August 13, 2012 / 13:49 IST
GEPL Capital has come out with its report on energy, base metal and bullions.
Bullions:Gold advanced for the second straight day, tracking gains in equities and commodities, after a report showed U.S. jobless claims unexpectedly declined. The Standard & Poor’s GSCI Spot Index of 24 raw materials climbed as much as 0.8 percent, while the MSCI All-Country World Index of equities rose as much as 0.4 percent after jobless claims fell by 6,000 to 361,000 in the week ended Aug. 4, Labor Department figures showed today. The median forecast of 43 economists surveyed by Bloomberg was an increase to 370,000. Gold futures for December delivery climbed 0.3 percent to settle at $1,620.20 an ounce at 1:48 p.m. on the Comex in New York. Prices climbed 0.2 percent yesterday. Silver futures for September delivery gained 0.1 percent to $28.097 an ounce in New York.
Base- Metals:Copper fell for the first time in four sessions after weaker-thanforecast German industrial production fueled concern that Europe’s debt crisis is crimping economies and cutting metals demand. Factory output in Germany dropped 0.9 percent in June, government figures showed today. Economists surveyed by Bloomberg News were expecting a decline of 0.8 percent. Europe accounts for about 18 percent of world copper demand, data from Barclays Plc show. Copper futures for September delivery slid 0.6 percent to settle at $3.4215 a pound at 1:08 p.m. on the Comex in New York. Prices gained 4.6 percent in the previous three sessions. On the London Metal Exchange, copper for delivery in three months retreated 0.4 percent to $7,550 a metric ton ($3.43 a pound.) Nickel, zinc and tin also dropped, while aluminum and lead gained in London.

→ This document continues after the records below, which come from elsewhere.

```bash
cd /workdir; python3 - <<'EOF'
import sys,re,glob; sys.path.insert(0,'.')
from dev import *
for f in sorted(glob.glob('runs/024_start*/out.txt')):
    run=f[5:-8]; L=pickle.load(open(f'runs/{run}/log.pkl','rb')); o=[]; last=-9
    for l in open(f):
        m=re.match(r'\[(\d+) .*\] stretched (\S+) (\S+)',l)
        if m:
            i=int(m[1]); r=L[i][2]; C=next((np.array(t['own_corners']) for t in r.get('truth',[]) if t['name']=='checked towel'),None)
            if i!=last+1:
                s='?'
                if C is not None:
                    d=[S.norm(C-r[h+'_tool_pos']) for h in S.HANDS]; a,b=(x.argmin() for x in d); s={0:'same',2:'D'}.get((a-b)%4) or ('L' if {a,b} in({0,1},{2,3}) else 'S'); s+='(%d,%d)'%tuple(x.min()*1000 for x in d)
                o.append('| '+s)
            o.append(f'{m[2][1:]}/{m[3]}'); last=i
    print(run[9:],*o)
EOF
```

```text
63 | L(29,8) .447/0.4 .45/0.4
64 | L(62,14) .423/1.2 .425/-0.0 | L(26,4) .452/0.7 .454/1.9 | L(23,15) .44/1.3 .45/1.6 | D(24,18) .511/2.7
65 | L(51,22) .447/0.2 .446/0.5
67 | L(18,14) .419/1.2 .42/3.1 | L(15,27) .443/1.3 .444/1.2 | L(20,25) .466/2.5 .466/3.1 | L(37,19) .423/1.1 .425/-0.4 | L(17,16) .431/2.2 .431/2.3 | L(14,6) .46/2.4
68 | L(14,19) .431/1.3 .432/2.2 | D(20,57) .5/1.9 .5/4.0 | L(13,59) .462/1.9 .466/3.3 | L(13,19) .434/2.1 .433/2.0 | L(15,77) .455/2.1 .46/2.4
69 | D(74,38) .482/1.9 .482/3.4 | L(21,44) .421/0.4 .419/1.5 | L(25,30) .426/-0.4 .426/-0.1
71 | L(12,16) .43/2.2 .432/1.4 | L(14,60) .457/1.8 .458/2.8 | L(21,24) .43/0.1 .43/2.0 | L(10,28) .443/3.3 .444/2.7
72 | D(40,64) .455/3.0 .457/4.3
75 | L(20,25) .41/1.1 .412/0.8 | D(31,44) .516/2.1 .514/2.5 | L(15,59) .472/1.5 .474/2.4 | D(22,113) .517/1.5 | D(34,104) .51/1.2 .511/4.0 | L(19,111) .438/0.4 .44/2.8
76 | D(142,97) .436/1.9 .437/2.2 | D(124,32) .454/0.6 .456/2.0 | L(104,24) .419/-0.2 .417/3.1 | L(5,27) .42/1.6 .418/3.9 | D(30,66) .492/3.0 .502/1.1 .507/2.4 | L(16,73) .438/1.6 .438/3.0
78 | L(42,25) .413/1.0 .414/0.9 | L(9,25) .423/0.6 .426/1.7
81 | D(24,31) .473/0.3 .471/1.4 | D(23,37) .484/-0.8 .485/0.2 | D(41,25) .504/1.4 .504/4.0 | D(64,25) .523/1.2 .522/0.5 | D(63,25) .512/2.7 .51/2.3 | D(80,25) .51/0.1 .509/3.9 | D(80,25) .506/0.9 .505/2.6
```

Energy:Oil may rise next week as refineries operate near the highest level in five years and as tension in the Middle East raises concern that supply may be disrupted, a Bloomberg survey showed. Ten of 21 analysts, or 48 percent, forecast crude will advance through Aug. 17. Eight respondents, or 38 percent, predicted that futures will fall and three said there will be little change in prices. Last week, 39 percent of analysts projected an increase and another 39 percent saw a decline. The refinery utilization rate rose to 92.6 percent in the week ended Aug. 3, near the five-year high of 93 percent on July 20, the Energy Department said. Syria’s former Prime Minister Riad Hijab, the most senior defector from the administration, arrived in Jordan on Aug. 8 as rebels said government forces began a ground assault against a key Aleppo district. The refinery utilization rate has remained above 91 percent for more than two months. The rate was 90 percent a year earlier. Oil imports climbed 2.6 percent in the week ended Aug. 3 after slumping 13 percent to 8.41 million barrels a day in the previous week, the lowest level since March 16.